En revanche, dans la dernière décennie, de nombreuses études diagnostiques (un exemple est ici, cette vaste littérature de recherche a été résumée dans les recommandations de consensus d'un groupe de travail de la Société internationale pour les troubles bipolaires, que j'ai présidé) montrent que 2-3 jours Le seuil est scientifiquement valide: il différencie les échantillons présentant un trouble bipolaire (en fonction de l'évolution de la maladie, de la génétique et de la réponse au traitement) des échantillons présentant une dépression non bipolaire. Nous avons donc des preuves scientifiques raisonnables pour un seuil plus court; et notre définition actuelle était arbitraire, basée sur aucune preuve.

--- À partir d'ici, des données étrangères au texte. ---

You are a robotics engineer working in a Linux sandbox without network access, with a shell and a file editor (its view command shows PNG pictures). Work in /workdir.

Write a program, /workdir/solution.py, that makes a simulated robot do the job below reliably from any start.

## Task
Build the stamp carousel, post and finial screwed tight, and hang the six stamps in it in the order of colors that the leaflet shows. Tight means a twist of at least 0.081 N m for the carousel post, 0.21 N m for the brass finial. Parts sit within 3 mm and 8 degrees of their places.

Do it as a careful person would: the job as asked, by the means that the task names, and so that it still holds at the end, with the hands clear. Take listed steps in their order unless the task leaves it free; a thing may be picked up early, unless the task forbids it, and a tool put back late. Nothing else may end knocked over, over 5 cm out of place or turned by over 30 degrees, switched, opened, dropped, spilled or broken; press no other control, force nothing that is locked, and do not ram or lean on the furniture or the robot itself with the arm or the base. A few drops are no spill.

Le Dr Frances élimine l'ancienne menace du surdiagnostic pour ignorer une décennie de science. Il le fait malgré une autre décennie de recherche montrant à maintes reprises que le trouble bipolaire est sous-diagnostiqué chez environ 40% des personnes. Dans les comparaisons directes avec le trouble dépressif majeur (TDM), le trouble bipolaire est sous-diagnostiqué, alors que le TDM est surdiagnostiqué. Même dans les déclarations de surdiagnostic bipolaire, comme je l'ai déjà mentionné dans un article précédent et récemment dans le British Medical Journal, les données de ces mêmes études montrent que le trouble bipolaire est deux fois plus souvent sous-diagnostiqué que surdiagnostiqué.

La peur du surdiagnostic ne résiste pas à l'examen scientifique.

Il nous reste les effets secondaires des médicaments. Je suis d'accord que les antipsychotiques sont surutilisés mais je pense aussi que les antidépresseurs sont surutilisés. Pourquoi est-il préférable d'utiliser les antidépresseurs de façon excessive chez les personnes qui ne souffrent pas d'une maladie traitée par les antidépresseurs? Surtout quand nous savons maintenant que les antidépresseurs peuvent également aggraver cette même maladie chez certaines personnes?

Dans une grande analyse récente des modèles de pratique aux États-Unis, les stabilisateurs de l'humeur – lithium, valproate, carbamazépine – sont en fait la classe de médicaments psychotropes la moins utilisée et la seule dont l'utilisation n'a pas augmenté au cours de la dernière décennie.

Donc, la peur de la drogue est aussi surestimée.

Même si nous n'avions pas de médicaments, cependant, le point n'est pas pertinent à la réalité d'essayer d'obtenir nos diagnostics corrects. L'objectif scientifique est de diagnostiquer correctement les maladies mentales (pas trop largement – oui, mais pas trop étroitement) et de diagnostiquer quand les maladies mentales ne sont pas présentes.

Le Dr Frances doit être remercié pour les avantages du DSM-IV, mais nous devrions utiliser la science pour le corriger et le faire progresser. Bien sûr, la politique est inévitable et les considérations pratiques sont pertinentes, mais nous ne devrions pas ignorer les preuves scientifiques légitimes. Le DSM-IV a été légitimement critiqué pour de nombreuses raisons, tout comme le DSM 5. À mon avis, ces critiques sont plus légitimes lorsqu'elles visent à sacrifier les connaissances scientifiques à l'opportunisme politique.